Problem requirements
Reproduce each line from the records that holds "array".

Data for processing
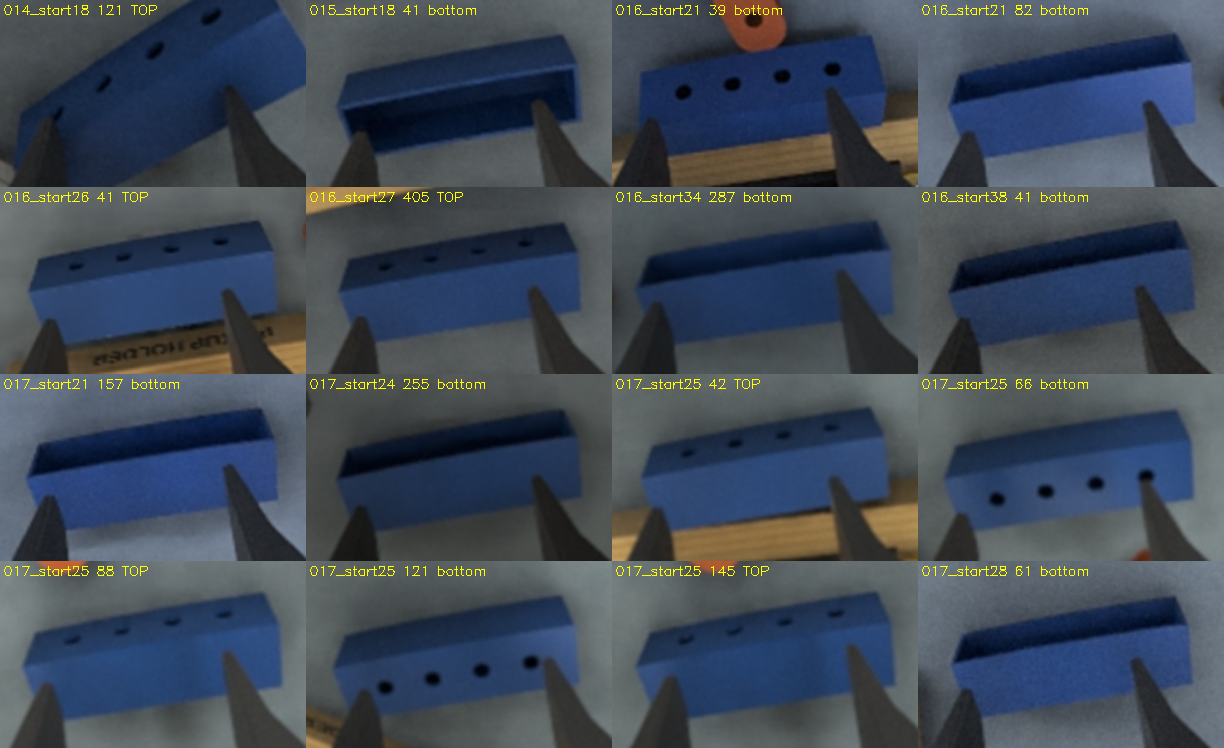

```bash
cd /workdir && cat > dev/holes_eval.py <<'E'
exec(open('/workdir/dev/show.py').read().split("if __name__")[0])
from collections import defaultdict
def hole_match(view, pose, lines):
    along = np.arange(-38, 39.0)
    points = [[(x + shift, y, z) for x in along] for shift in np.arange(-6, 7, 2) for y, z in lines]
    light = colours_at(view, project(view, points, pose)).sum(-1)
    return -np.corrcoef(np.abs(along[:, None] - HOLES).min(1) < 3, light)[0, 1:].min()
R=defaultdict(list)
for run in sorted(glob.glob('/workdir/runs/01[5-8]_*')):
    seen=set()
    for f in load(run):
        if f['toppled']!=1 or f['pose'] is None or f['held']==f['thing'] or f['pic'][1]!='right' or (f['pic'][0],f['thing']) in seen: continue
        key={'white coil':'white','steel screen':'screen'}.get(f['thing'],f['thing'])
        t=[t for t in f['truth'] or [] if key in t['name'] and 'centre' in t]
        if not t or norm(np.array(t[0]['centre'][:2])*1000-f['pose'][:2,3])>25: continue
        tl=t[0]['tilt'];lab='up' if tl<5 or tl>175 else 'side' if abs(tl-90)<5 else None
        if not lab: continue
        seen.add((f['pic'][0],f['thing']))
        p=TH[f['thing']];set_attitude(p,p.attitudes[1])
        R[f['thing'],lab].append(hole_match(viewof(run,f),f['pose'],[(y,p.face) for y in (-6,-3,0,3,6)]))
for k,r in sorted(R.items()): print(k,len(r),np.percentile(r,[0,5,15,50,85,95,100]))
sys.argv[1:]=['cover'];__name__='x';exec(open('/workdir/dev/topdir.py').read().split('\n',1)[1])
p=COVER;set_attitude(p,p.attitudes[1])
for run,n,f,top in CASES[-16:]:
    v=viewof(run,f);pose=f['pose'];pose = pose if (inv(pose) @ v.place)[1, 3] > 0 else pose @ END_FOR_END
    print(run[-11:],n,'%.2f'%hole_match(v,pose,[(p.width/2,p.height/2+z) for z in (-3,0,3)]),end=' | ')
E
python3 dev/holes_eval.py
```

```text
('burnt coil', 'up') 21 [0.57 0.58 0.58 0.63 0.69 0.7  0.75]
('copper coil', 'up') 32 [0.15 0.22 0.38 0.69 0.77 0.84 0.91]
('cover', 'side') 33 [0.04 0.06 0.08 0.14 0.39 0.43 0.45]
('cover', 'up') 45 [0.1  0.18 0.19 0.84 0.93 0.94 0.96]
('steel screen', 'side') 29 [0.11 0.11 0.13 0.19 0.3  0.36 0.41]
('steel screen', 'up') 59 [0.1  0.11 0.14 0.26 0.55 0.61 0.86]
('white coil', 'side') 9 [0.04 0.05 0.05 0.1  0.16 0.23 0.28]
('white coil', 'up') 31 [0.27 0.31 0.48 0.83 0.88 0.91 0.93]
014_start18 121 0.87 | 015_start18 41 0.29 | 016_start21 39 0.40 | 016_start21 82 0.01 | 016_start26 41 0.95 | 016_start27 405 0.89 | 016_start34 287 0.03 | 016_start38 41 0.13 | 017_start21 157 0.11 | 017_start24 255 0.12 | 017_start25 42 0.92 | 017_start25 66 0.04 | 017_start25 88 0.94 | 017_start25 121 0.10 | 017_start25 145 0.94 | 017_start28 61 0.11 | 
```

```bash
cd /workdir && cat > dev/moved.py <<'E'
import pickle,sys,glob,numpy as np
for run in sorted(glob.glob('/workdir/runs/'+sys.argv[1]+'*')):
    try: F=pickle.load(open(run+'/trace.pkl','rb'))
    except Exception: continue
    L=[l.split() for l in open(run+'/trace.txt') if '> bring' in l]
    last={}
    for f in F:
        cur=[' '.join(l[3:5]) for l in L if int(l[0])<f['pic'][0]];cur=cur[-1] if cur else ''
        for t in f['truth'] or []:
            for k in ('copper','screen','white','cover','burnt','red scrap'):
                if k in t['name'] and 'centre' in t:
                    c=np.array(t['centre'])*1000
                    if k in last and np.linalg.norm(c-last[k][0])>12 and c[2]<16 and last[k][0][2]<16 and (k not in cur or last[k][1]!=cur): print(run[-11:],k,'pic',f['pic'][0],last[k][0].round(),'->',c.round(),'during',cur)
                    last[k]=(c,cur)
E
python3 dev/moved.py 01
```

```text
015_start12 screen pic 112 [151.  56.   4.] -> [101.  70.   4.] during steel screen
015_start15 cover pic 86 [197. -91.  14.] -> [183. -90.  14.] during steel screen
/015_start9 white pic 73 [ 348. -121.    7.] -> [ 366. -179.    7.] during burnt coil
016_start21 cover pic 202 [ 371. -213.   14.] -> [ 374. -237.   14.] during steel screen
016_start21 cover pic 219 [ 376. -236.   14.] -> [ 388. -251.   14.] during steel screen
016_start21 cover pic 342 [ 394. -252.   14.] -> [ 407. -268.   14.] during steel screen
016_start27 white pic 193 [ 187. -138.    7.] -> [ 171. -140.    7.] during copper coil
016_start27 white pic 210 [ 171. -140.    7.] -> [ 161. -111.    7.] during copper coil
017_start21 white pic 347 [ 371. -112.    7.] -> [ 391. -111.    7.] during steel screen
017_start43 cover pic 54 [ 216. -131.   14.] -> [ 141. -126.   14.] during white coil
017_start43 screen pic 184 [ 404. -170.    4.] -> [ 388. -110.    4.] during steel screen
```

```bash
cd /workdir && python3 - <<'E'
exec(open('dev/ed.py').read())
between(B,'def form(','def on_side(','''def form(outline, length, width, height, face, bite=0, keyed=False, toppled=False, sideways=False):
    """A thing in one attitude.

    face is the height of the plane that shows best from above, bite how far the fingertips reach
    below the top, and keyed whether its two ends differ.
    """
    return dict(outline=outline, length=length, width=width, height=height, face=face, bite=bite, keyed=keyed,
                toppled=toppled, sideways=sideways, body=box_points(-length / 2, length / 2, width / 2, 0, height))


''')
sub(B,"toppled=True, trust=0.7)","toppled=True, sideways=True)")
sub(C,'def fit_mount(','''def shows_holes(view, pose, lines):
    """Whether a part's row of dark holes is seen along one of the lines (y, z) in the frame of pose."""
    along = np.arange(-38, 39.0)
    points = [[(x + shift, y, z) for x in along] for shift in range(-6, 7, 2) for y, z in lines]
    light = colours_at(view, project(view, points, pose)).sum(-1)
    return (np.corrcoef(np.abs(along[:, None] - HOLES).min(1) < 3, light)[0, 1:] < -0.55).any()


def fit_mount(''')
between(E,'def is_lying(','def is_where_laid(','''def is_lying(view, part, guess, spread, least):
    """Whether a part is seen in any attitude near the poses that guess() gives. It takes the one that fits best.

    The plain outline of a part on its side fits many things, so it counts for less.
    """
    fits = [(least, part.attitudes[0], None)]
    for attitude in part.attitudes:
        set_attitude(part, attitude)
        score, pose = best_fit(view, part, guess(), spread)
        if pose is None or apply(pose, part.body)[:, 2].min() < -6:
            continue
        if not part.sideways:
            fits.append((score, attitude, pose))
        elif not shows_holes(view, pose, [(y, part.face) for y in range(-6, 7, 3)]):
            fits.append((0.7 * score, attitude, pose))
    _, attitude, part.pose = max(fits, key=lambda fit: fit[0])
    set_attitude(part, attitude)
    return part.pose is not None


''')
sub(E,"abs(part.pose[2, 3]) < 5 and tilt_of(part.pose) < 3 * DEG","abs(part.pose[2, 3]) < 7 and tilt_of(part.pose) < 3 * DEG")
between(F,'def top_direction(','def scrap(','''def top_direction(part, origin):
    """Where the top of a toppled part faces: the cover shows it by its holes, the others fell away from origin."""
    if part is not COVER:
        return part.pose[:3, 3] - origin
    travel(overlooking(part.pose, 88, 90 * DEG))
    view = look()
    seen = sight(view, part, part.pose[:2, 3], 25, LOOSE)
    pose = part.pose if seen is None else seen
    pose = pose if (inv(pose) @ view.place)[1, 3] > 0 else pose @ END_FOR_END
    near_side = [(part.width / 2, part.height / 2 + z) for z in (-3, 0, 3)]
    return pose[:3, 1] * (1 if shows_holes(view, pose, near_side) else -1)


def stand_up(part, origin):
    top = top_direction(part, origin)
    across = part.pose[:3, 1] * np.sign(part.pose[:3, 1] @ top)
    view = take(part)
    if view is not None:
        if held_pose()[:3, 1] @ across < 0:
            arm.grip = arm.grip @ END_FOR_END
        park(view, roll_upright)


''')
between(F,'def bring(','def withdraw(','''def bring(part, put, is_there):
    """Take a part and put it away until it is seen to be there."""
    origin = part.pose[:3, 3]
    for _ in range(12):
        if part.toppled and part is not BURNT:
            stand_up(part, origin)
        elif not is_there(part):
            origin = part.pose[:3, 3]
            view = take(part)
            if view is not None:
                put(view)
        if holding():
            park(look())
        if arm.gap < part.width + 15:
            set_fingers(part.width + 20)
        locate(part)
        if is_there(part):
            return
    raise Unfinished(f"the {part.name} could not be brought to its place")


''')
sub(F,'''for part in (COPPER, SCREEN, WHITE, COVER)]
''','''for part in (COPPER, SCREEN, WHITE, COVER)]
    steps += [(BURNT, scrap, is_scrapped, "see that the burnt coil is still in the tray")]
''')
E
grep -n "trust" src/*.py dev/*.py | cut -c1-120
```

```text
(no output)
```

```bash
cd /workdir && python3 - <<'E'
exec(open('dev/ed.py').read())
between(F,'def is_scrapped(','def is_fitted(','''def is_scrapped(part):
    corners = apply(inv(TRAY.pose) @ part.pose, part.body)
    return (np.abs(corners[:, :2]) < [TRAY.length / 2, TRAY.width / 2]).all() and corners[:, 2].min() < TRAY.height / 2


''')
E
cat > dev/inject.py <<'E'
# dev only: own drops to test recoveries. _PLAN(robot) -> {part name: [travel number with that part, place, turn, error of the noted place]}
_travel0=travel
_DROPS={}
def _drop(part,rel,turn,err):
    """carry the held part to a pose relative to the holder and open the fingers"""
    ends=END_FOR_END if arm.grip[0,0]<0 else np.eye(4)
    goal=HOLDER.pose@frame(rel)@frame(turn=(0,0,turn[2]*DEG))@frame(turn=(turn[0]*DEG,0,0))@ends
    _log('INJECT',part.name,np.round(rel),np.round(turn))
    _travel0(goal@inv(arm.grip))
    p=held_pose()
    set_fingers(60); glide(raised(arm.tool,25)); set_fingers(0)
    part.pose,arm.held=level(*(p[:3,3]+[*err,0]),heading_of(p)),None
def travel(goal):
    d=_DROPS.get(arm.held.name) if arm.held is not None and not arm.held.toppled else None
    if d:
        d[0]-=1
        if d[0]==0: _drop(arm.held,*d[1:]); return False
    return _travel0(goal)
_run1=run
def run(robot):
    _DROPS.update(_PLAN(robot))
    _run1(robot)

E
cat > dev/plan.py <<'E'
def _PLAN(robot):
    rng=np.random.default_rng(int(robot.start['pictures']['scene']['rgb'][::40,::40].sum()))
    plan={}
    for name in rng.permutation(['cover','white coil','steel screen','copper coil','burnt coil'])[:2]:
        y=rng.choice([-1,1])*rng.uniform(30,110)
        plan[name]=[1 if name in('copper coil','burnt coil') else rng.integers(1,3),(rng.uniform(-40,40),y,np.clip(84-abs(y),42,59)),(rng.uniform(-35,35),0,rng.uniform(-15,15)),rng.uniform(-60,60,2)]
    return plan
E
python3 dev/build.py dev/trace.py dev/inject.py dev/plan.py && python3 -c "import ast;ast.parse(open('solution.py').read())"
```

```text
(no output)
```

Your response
        if not t or norm(np.array(t[0]['centre'][:2])*1000-f['pose'][:2,3])>25: continue
                    c=np.array(t['centre'])*1000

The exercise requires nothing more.